Thursday 12 March 2020

Electric Feat - Electric Feat (2020)



Country: Greece
Style: Hard/Psychedelic Rock
Rating: 7/10
Release Date: 24 Feb 2020
Sites: Bandcamp | Facebook | Instagram

I enjoy a wide range of different styles of music and almost everything that I review is recommended to some degree, but I don't think I've come across a band in a heck of a long time who feel as alive as Electric Feat. They're a psychedelic rock band from Athens (the one in Greece) and the video for The Caveman is a Terry Gilliam-style fever dream. It took me a while to discover who does what in the band, but the members go by monster pseudonyms: say hi to Dr. Nanos, Madam Manthos, Prins Obi and The Tree.

Oh, and they're like the bastard son of the Doors and Black Sabbath, which I really dig. Somehow I hadn't realised quite how the two bands connected, but it's impossible to miss here, because they frequently transform from one to the other and back again. Song of Disobedience starts out like the Doors but shifts into Sabbath and the vocals follow suit, though whoever's singing is still somehow Jim Morrison even when he grabs Ozzy's cape and structures the lyrics his way. The Lizard King and the Prince of Darkness? Suddenly it all makes sense.

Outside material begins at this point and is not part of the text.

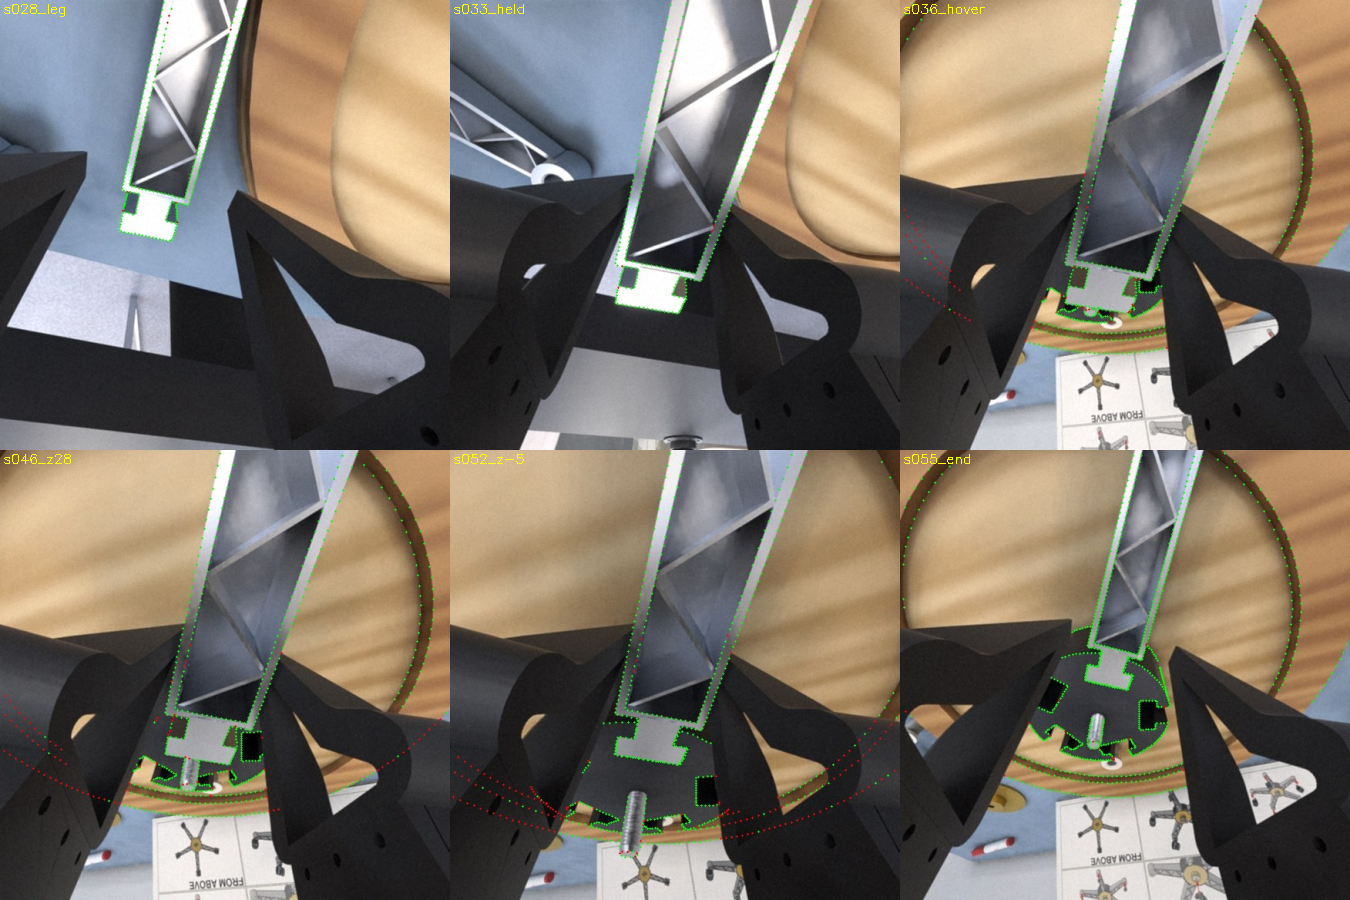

It's Alright (with You) is psychedelic garage rock, rather like the Doors if Ray Manzarek had played bass instead of keyboards; there are no keyboards in this song but the bass is up front and overt. The band call this one "Alice Cooper-ian" and they're not wrong either. It stalks and struts like it's a performance as much as a song and we know that Coop is into garage rock from his Breadcrumbs EP last year. I'm imagining the costumes.

Lizard Queen continues this, just in case the title didn't give it away. The guitars jangle and the keyboards are completely absent (as they remain until Fogdancing late on in the album). There's also a neat homage to Whole Lotta Love with a recognisable but subdued riff and a canopy of drums and bizarre vocalising, but with a Tony Iommi solo over the top.

It's Song of Disobedience where the band slow down and really emphasise the Sabbath in them. Sabbath are there in pace, riffs and in lyrical structure and it's the first time that it's been this overt except for lyrical nods in the opener. And from this point, they really start to bounce back and forth between their two key influences: sometimes one, sometimes the other, often a combination of both.

The Caveman is so much akin to the Doors that I started to sing along with Roadhouse Blues until I realised it wasn't a cover. It grows too, with some progression that could almost warrant a guest appearance from Arthur Brown. I had the same problem with Leather Jacket, a Sabbath-infused song that's so reminiscent of N.I.B. that I had to cry out "Oh yeah!" at the right moment simply because it needed to be there.

I loved this cross pollination of sounds, because these two bands aren't as far away from each other in style or in time as we might assume without the benefit of a moment's thought. If it wasn't for the excellent production, I could imagine that Electric Feat were an unknown proto-metal band from 1970 who we're only just discovering now. They blew minds supporting the Airplane at Winterland and their jams with Iron Butterfly at the Fillmore are a thing of legend, right? I'd be into that alternate history.

Blackwood Secrecy is as garage rock as the band get. Bandcamp says that this album was "recorded (almost live)" in the Diskex studio and it's easy to buy into that. It sounds like they're playing on my desk in front of an audience of one and still giving it everything. This is the debut album for Electric Feat, I believe, but I'm hoping to hear more soon. They're too alive to wait long for a follow up and, my goodness, I want to see this band on stage!